The belief in opportunity and upward mobility – long embodied in US culture by “the American dream” – has historically served as a powerful psychological buffer, fostering resilience and purpose even amid systemic barriers. However, as inequality widens and while career opportunities for many appear to narrow, research shows the gap between aspiration and reality can lead to disillusionment, chronic stress and increased psychological distress – particularly among marginalised groups. These feelings are only intensified in the age of social media, where constant exposure to curated success stories fuels social comparison and deepens the sense of falling behind.
For younger people in the UK and many parts of Europe, the fact that so much capital is tied up in housing means opportunity depends less on effort or merit and more on whether their parents own property – meaning they could pass some of its value down to their children.
‘Deaths of Despair and the Future of Capitalism’, a discussion hosted by LSE Online.
Stagnation also manifests in more subtle but no less damaging ways. Take infrastructure. In many countries, the true cost of flatlining growth has been absorbed not through dramatic collapse but quiet decay.

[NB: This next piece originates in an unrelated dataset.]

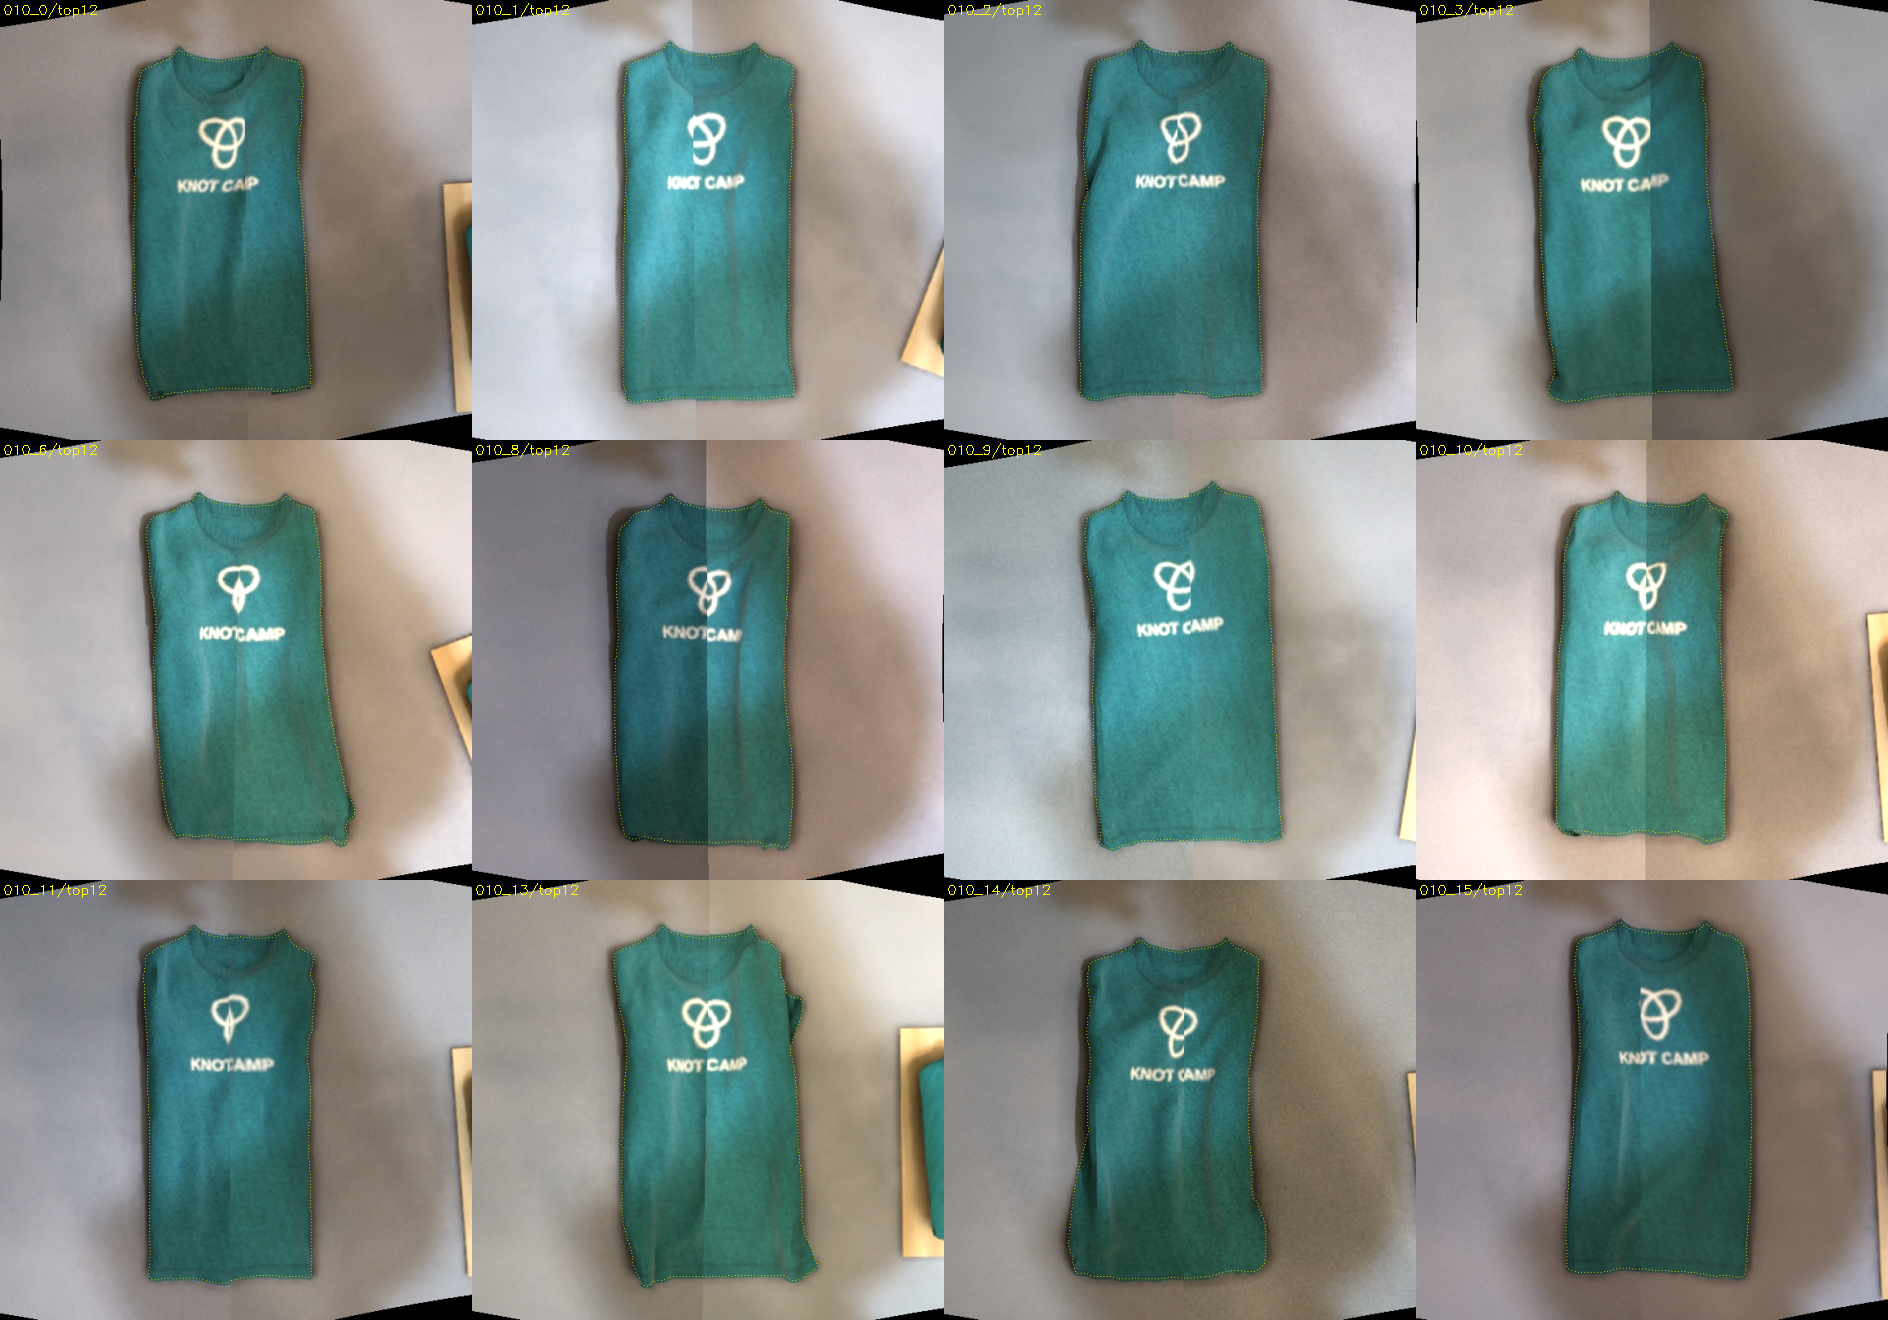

Across the UK, more than 1.5 million children are learning in crumbling school buildings, with some forced into makeshift classrooms for years after being evacuated due to safety concerns. In healthcare, the total NHS repair backlog has reached £13.8 billion, leading to hundreds of critical incidents – from leaking roofs to collapsing ceilings – and the loss of vital clinical time.
Meanwhile, neglected government buildings across the country are affecting everything from prison safety to courtroom access, with thousands of cases disrupted due to structural failures and fire safety risks. These are not headlines but lived realities – the hidden toll of underinvestment, quietly hollowing out the state behind a veneer of functionality.
Without economic growth, governments face a stark dilemma: to raise revenues through higher taxes, or make further rounds of spending cuts. Either path has deep social and political implications – especially for inequality. The question becomes not just how to balance the books but how to do so fairly – and whether the public might support a post-growth agenda framed explicitly around reducing inequality, even if it also means paying more taxes.
In fact, public attitudes suggest there is already widespread support for reducing inequality. According to the Equality Trust, 76% of UK adults agree that large wealth gaps give some people too much political power.
Research by the Sutton Trust finds younger people especially attuned to these disparities: only 21% of 18 to 24-year-olds believe everyone has the same chance to succeed and 57% say it’s harder for their generation to get ahead. Most believe that coming from a wealthy family (75%) and knowing the right people (84%) are key to getting on in life.
In a post-growth world, higher taxes would not only mean wealthier individuals and corporations contributing a relatively greater share, but the wider public shifting consumption patterns, spending less on private goods and more collectively through the state. But the recent example of France shows how challenging this tightope is to walk.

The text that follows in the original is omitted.